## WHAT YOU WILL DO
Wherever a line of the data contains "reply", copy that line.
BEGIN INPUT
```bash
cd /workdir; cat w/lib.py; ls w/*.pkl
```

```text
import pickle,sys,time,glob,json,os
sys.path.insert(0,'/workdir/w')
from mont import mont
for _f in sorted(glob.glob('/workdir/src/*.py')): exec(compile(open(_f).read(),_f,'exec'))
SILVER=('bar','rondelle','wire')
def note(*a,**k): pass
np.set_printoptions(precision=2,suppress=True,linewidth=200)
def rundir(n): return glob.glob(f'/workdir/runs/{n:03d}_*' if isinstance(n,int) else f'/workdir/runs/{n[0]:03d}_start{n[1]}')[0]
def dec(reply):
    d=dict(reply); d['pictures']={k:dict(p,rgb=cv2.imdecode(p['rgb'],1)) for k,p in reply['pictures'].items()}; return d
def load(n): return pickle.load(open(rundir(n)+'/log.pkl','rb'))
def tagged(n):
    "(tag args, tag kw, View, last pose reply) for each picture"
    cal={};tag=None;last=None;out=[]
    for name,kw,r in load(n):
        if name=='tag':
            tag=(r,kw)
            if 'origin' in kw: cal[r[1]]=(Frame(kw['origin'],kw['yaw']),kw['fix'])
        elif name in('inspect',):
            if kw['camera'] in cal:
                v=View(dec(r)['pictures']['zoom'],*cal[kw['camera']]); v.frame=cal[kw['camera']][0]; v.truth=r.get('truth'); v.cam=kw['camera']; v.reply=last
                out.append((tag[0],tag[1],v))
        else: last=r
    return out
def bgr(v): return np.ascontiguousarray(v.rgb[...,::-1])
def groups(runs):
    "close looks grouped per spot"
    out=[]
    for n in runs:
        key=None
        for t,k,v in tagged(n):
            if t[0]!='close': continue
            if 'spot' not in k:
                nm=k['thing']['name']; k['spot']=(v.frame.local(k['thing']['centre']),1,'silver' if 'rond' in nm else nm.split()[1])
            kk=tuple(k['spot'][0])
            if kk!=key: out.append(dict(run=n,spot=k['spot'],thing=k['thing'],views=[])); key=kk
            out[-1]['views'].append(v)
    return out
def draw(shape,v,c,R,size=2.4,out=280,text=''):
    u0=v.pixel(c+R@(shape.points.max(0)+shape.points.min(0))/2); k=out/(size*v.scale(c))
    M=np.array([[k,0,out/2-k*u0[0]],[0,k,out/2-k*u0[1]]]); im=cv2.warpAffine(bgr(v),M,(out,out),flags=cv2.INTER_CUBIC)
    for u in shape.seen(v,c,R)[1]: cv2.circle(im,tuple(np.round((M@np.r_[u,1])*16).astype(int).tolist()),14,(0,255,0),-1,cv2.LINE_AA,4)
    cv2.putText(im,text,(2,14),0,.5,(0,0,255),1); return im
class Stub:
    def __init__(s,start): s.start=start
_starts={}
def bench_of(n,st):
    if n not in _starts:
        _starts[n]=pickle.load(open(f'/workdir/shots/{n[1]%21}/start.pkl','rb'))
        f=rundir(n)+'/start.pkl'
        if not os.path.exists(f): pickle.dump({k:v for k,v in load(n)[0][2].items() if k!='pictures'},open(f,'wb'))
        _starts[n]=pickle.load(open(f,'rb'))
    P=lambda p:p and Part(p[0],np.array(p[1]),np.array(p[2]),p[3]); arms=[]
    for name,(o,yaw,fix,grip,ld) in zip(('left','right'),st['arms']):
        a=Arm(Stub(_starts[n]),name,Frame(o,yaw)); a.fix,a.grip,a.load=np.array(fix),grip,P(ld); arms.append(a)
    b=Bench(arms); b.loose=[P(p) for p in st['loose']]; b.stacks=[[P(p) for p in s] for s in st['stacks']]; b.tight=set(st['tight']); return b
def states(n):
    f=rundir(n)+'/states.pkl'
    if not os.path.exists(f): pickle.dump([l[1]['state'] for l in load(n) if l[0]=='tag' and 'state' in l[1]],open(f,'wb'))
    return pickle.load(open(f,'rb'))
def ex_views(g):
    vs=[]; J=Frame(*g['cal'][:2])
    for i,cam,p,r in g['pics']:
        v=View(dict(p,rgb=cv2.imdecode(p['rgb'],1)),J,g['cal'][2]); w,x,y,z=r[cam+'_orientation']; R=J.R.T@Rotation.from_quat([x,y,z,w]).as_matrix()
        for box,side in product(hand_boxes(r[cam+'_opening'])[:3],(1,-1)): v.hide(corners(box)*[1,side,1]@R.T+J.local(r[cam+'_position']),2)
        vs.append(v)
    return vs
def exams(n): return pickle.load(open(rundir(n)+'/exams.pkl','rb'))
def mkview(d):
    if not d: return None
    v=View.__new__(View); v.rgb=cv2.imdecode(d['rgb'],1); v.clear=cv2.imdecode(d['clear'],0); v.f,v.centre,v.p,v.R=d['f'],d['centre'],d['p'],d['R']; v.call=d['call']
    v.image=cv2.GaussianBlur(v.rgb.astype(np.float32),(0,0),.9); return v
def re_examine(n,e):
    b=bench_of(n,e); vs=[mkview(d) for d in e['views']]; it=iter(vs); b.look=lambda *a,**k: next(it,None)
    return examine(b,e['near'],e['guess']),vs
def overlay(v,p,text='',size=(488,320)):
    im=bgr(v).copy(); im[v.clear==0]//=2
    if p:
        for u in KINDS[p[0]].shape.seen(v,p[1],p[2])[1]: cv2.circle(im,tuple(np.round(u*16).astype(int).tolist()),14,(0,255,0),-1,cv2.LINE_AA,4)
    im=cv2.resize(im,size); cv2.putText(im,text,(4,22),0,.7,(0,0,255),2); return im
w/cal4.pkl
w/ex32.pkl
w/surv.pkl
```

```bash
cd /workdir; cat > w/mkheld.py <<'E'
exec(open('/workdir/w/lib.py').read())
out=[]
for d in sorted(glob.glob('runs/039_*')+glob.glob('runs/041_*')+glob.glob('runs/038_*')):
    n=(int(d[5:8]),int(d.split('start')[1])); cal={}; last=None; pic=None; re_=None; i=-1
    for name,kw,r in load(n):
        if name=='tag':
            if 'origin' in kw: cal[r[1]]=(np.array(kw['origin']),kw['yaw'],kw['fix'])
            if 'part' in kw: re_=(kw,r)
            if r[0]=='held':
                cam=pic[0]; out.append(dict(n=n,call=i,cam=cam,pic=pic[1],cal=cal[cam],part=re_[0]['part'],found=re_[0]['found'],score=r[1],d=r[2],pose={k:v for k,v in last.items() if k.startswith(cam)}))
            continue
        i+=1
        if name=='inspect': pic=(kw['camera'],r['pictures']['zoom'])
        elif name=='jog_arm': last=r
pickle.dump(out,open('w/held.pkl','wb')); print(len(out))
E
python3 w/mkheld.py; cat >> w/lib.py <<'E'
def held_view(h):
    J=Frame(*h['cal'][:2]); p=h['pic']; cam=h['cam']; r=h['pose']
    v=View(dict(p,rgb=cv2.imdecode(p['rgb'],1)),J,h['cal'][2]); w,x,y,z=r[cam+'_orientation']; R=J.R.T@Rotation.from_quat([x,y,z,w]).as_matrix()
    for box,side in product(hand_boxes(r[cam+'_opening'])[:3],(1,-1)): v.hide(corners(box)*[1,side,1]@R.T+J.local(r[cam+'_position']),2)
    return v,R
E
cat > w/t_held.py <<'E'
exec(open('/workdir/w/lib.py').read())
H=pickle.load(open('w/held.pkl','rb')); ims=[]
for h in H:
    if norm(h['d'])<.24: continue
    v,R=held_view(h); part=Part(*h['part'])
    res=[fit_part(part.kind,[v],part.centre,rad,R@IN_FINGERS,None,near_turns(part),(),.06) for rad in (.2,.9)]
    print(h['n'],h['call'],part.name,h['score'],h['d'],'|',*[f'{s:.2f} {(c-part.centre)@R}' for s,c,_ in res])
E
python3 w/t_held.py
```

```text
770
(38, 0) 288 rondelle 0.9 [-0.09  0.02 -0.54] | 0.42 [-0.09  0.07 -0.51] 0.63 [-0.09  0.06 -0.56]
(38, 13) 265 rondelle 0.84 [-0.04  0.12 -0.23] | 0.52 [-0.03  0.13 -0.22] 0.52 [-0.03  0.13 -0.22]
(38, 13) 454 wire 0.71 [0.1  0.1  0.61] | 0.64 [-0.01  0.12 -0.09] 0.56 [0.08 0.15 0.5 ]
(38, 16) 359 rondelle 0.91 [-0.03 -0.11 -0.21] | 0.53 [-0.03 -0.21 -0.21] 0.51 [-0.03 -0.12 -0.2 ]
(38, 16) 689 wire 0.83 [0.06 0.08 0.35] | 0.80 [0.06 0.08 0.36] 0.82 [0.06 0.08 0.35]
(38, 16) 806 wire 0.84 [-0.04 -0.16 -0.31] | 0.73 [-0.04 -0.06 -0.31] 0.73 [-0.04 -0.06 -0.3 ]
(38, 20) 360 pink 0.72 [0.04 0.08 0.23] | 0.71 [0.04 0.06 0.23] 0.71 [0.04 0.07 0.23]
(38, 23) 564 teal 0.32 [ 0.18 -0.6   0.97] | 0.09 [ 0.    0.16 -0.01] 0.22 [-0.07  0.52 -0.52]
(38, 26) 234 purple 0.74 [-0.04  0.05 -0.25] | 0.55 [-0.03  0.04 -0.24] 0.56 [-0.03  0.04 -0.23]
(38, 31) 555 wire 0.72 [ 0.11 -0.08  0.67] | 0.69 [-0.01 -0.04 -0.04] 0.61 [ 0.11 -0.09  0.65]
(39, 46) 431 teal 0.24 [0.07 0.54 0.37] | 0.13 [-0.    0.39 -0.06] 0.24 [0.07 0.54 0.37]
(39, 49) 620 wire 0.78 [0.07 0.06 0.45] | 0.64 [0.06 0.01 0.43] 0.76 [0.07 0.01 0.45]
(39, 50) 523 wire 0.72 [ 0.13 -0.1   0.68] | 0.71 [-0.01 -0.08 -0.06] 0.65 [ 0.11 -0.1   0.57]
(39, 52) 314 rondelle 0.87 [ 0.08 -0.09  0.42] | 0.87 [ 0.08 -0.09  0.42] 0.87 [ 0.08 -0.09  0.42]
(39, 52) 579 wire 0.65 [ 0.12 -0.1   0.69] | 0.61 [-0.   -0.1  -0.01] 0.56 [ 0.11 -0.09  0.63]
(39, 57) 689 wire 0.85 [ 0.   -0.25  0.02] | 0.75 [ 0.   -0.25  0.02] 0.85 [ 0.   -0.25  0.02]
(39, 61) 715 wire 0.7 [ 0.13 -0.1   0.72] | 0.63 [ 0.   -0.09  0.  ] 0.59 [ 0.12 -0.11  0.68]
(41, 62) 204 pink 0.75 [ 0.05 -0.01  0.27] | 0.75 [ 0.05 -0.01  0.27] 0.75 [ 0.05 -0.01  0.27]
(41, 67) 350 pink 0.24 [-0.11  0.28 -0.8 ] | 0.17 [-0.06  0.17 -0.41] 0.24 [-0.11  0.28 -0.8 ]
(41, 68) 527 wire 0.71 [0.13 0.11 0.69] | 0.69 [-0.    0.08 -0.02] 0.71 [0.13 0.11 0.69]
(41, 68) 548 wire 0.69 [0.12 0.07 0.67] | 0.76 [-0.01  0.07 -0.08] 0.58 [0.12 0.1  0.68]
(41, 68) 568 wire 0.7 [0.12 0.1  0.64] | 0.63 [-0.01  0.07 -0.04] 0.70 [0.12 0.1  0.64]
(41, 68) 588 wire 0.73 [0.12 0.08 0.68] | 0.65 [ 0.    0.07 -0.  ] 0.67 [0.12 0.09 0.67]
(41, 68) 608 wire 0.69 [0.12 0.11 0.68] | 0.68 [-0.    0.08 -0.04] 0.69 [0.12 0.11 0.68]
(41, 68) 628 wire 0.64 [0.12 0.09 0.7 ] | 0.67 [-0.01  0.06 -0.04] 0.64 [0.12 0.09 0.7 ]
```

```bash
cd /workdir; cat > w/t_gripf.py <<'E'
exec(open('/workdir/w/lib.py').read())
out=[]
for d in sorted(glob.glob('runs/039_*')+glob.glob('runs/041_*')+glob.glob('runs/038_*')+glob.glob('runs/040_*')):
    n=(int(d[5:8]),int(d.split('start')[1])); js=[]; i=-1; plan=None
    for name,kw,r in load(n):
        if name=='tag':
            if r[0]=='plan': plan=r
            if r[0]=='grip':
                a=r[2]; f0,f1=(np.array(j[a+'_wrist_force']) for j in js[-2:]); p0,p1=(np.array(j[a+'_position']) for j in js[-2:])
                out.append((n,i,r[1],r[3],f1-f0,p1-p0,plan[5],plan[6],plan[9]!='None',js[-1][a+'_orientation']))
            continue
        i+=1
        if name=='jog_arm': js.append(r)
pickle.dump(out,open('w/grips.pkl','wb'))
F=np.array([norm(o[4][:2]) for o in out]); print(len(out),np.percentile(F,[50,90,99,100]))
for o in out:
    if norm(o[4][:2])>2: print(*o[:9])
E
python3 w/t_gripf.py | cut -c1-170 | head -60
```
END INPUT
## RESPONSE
def dec(reply):
    d=dict(reply); d['pictures']={k:dict(p,rgb=cv2.imdecode(p['rgb'],1)) for k,p in reply['pictures'].items()}; return d
    "(tag args, tag kw, View, last pose reply) for each picture"
                v=View(dec(r)['pictures']['zoom'],*cal[kw['camera']]); v.frame=cal[kw['camera']][0]; v.truth=r.get('truth'); v.cam=kw['camera']; v.reply=last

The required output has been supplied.